Previously, I suggested that one of the reasons for underestimation of self-employment rates of Mexicans is that part of the economic activities takes place in the informal economy. Below, the limits of conventional approaches for portraying immigrants’ economic activities are shown, more specifically rates of self-employment.

Data Analysis

Self-Employment and Labor Force Participation

The upper panel of Table 1 presents a modified employment status distribution of Little Village residents that takes into account the prevalence of multiple job holding (moonlighting) and includes those who reported being out of the labor market but were working in informal activities (quasi-employed). As expected, single job holder remains the modal category for both men and women in the labor market. Multiple job holding (moonlighting) is more prevalent among men. Only 3 percent of women who held salaried jobs also reported some self-employment activity, reflecting domestic obligations that compete for their time. Quasi-employed women comprised about 12 percent of all adult women in Little Village, however, suggesting that informal activities were possibly shared with domestic commitments.

Rates of self-employment dramatically changed when multiple economic activities were taken into account, especially for women. Their rate almost quadrupled, confirming the earlier hypothesis that rates of self-employment based only on main activity are underestimated. Figures in Table 1 may to be considered a conservative estimate, given the assumption that people tend not to disclose informal sources of income.

Self-Employment in Little Village

Self-employment in Little Village assumes many forms. An important distinction must be made between individuals who were self-employed in their main activity and those who were self-employed as a secondary activity. Table 2 presents the type of self-employment activities in Little Village classified by whether they are considered main or secondary activity.

Like other immigrant groups (e.g., Haitians in Miami), a high percentage of Little Village self-employment activities are informal and are not conducted from storefronts. Informal economic activities are segregated by gender, with men evincing more skilled and profitable activities. As expected, women are concentrated in personal service (mainly child care) and sales (food and clothing), whereas males display a wider occupational spectrum (construction, repair services, gardening, crafts, entertainment, and sales).

Self-Employment as a Main Activity

Business owners with a storefront comprised approximately 15 percent of all respondents who reported selfemployment as a main activity, and about one-third of established business owners got their start in the informal economy. Approximately one-third of male respondents self-employed in their main activity were subcontractors or worked in franchise-like activities (Table 2).

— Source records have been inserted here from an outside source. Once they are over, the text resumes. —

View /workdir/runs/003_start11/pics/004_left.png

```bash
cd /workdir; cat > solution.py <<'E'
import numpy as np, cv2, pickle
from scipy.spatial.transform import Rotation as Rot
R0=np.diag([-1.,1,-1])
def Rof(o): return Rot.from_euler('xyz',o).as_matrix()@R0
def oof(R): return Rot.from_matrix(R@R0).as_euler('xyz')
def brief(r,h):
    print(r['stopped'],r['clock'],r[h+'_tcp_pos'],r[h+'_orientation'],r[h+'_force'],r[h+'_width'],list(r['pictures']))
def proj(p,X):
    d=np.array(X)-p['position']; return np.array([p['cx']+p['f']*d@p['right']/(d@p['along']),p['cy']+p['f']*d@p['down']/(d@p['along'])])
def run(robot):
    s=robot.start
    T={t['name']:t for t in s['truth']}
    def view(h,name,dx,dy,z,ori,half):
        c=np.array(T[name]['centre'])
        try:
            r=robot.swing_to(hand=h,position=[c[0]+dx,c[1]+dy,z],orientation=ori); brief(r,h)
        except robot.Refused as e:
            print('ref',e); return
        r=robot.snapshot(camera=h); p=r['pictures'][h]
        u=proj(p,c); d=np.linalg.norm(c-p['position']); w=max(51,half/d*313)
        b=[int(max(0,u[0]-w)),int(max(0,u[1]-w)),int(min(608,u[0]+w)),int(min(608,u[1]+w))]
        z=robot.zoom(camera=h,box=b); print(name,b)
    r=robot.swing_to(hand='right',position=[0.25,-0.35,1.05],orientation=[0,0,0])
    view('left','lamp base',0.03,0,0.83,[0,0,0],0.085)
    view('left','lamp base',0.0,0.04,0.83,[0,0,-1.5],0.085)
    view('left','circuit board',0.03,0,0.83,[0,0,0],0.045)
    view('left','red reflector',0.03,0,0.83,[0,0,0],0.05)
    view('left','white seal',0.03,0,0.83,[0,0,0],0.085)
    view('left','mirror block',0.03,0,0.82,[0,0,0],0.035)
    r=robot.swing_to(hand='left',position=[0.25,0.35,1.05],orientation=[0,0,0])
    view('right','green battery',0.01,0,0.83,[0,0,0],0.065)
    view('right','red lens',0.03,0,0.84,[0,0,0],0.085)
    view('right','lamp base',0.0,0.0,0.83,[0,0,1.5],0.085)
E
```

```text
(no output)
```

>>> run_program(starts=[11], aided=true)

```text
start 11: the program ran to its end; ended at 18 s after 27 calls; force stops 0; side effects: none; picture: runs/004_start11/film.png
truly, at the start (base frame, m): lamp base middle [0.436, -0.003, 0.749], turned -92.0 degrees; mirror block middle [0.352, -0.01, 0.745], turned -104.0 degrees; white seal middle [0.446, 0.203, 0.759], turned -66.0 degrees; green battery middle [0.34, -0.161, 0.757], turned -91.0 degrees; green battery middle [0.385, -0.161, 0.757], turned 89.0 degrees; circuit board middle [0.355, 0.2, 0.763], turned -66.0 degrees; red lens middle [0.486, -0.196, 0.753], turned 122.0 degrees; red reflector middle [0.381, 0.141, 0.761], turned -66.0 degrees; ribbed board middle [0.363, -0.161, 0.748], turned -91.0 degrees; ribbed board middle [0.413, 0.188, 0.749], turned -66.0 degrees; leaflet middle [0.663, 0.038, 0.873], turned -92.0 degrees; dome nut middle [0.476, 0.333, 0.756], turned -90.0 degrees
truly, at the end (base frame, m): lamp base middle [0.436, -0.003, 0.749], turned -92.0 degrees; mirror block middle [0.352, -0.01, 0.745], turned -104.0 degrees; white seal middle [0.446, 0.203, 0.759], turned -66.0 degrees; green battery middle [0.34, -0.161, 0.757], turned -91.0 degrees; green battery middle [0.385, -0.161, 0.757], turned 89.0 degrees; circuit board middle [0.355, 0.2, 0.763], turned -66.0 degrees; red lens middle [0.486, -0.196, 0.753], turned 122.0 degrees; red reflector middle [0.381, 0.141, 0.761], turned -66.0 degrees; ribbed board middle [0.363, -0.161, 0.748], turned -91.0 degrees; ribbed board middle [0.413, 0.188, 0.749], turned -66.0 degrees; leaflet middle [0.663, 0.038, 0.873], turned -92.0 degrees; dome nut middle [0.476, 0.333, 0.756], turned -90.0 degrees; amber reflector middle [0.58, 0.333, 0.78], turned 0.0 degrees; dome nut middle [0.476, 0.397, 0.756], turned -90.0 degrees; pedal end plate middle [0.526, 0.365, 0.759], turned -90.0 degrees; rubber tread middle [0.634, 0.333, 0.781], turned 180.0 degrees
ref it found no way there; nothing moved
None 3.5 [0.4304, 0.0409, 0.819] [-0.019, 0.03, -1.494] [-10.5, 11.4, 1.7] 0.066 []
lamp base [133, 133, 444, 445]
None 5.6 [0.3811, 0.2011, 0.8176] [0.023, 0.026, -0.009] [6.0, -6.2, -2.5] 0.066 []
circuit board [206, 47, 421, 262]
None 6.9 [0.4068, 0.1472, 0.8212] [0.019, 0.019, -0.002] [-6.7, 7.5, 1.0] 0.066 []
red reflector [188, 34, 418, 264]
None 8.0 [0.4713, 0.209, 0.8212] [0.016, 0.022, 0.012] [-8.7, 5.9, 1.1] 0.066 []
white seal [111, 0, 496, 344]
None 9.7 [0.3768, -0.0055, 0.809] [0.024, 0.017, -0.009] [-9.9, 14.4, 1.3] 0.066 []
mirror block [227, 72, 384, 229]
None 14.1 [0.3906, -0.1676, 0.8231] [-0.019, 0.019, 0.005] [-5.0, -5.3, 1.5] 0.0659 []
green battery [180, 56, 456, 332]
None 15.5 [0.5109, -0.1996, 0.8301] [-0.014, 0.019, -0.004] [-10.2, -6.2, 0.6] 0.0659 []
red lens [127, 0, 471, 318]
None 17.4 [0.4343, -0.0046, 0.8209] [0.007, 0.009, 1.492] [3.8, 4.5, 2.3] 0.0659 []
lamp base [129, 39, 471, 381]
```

For example, Isauro (26), a Mexican immigrant who arrived from Durango in 1991, sold food and light drinks at different factories along a defined route in Aurora. He was married to Rosa (26), who worked as a cashier in a store in Little Village. Isauro was only nominally self-employed because he depended on the supplier company for everything, his truck rental, supplies, and marketing route. The company provided him with credit to start “his business.”

Isauro’s job illustrates how self-employment at times assumed a form of wage employment. Isauro’s monthly income from this activity amounted to $1,100. He had no access to fringe benefits or any type of insurance from the contracting firm. Subcontracting the sale of its products to individuals like Isauro permitted larger firms to reduce operation costs by limiting investment in labor or wages and evade contributions to National Insurance funds mandated by law. In this way, the company reduced risks at times when sales were slow. Isauro’s subcontracting relationship with the firm was “above board,” but, as with many street vendors, probably many of his cash transactions with customers remained undeclared. Nominally self-employed individuals like Isauro exist in a vague area between informal and formal activities.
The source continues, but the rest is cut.